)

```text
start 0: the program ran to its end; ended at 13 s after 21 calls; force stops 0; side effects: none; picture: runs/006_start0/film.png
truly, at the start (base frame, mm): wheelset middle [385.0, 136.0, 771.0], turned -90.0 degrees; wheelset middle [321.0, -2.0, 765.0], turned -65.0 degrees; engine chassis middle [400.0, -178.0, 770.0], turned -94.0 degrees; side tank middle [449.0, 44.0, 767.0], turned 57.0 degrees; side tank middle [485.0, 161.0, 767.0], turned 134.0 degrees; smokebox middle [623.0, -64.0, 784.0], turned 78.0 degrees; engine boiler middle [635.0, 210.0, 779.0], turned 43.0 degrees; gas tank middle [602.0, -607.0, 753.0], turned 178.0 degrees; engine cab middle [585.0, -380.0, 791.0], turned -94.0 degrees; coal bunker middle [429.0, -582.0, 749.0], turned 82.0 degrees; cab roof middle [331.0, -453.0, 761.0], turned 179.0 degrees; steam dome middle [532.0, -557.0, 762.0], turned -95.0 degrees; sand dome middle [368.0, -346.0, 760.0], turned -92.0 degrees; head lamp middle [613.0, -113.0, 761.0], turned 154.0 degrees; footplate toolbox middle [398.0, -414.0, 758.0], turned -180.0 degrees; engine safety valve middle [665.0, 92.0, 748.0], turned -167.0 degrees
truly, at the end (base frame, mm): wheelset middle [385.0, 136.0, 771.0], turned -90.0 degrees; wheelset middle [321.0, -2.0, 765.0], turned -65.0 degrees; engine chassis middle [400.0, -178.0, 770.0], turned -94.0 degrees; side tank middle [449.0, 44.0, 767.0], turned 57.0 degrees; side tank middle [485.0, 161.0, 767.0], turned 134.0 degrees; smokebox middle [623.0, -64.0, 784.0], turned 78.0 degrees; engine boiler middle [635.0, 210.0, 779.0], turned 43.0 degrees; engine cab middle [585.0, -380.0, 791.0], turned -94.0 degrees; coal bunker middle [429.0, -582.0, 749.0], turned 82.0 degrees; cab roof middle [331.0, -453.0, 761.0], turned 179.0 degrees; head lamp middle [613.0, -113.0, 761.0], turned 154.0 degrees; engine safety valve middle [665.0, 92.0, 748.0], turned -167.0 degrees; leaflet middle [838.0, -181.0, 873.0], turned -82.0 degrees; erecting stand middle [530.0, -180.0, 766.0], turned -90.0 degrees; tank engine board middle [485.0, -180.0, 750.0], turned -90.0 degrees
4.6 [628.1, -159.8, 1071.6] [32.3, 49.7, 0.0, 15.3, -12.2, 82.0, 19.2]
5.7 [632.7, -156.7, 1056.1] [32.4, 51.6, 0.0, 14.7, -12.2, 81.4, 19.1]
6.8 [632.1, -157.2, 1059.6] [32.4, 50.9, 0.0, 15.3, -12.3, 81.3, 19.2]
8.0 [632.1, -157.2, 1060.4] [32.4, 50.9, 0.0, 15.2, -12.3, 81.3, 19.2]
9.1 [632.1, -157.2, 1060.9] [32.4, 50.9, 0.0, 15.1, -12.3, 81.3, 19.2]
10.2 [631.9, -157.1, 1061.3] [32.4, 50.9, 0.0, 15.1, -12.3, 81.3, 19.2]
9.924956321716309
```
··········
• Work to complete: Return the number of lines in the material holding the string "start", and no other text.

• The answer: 2